Testing and chef best practices

Hi,

I am writing a recipe that cretes a windows service. Is it better to have a
hard-coded service name or parameterize this in some way? I the latter, what
method is better, databags or is ther something else?

Also should I write a unit test using ChefSpec for this or is just an
integration test sufficient?

What are people’s testing preferences around uses of third-party cookbooks?

Kind regards

Sean.

  1. Parameterise it if it's something that would need changing. If it's a
    service for something specific and that service usually has a well known
    name then don't parameterise it
  2. If you use parameters then set them as attributes in an attribute file
    in your cookbook, i.e.
    default['mycookbook']['service_name'] = 'myservice'
    default['mycookbook']['service_port'] = 1234
  3. If this is a cookbook that you intend to release to the community then I
    would write both unit and integration tests. It's a lot quicker to run a
    chefspec suite (especially if you use caching instead of let) than full
    integration tests, so you can run those while you're developing to quickly
    see if you've introduced a problem and then move up to integration tests
    once those pass

On Mon, Jun 15, 2015 at 8:22 PM, Sean Farrow seanfarrow1984@gmail.com
wrote:

Hi,

I am writing a recipe that cretes a windows service. Is it better to have
a hard-coded service name or parameterize this in some way? I the latter,
what method is better, databags or is ther something else?

Also should I write a unit test using ChefSpec for this or is just an
integration test sufficient?

What are people’s testing preferences around uses of third-party cookbooks?

Kind regards

Sean.

--
Yoshi Spendiff
Ops Engineer
Indochino
Mobile: +1 778 952 2025
Email: yoshi.spendiff@indochino.com

If you are intending this as a library cookbook for public reuse its
better to follow the pattern in the new mysql and httpd cookbooks.

Don't use attributes or recipes at all and instead export resources and
providers.

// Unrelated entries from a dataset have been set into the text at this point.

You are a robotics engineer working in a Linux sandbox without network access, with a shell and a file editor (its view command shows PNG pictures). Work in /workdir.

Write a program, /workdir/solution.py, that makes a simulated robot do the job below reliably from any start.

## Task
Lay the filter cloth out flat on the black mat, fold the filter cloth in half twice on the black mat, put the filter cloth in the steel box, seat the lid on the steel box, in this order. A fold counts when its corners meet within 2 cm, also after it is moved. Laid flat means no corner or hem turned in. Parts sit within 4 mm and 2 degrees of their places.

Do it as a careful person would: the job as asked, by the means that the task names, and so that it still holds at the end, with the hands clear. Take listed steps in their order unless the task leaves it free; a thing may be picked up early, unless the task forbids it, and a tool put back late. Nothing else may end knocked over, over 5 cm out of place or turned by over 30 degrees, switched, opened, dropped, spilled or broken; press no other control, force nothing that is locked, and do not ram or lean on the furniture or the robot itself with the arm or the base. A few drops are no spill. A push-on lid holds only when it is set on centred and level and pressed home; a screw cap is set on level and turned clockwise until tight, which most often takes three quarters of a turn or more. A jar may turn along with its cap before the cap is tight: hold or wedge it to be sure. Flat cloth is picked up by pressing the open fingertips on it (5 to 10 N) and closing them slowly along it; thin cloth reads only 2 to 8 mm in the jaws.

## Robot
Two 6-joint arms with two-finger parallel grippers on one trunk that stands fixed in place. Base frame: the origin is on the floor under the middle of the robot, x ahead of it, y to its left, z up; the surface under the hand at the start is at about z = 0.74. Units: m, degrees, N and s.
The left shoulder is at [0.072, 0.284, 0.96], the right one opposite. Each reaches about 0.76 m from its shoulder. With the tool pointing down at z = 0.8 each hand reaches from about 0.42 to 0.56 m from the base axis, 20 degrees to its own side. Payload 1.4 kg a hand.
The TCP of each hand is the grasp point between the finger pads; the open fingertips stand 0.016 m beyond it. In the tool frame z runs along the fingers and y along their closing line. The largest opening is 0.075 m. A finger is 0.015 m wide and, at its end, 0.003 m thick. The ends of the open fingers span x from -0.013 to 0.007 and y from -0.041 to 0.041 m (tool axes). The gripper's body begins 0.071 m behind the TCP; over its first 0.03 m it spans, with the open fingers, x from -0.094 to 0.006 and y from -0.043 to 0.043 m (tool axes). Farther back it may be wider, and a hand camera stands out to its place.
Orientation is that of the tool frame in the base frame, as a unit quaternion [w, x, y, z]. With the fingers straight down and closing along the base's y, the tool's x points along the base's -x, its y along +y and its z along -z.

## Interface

Those kinds of cookbooks shouldn't have anything in the
attributes directory or anything in the recipes directory.

And if you're not familiar with ChefSpec, Rspec, Chef architecture and
unit testing then ChefSpec can be a bit much conceptually at first.
People who pick that up often start trying to write tests to test Chef's
behavior instead of just testing that the resource collection is getting
constructed correctly (and if you write LWRPs then you immediately start
trying to test LWRPs with ChefSpec which gets even more interesting).
Doing integration tests with serverspec is a lot more natural since
you're spinning up a virt and really converging chef against it and then
testing fairly logical assertions like "must be listening on port 80".
The problem with integration tests is that they're much slower and
ChefSpec gives you the ability to test cross platform code without
spinning up any virts at all. I'd start learning about testing chef
recipes with TK+serverspec (or BATS) first.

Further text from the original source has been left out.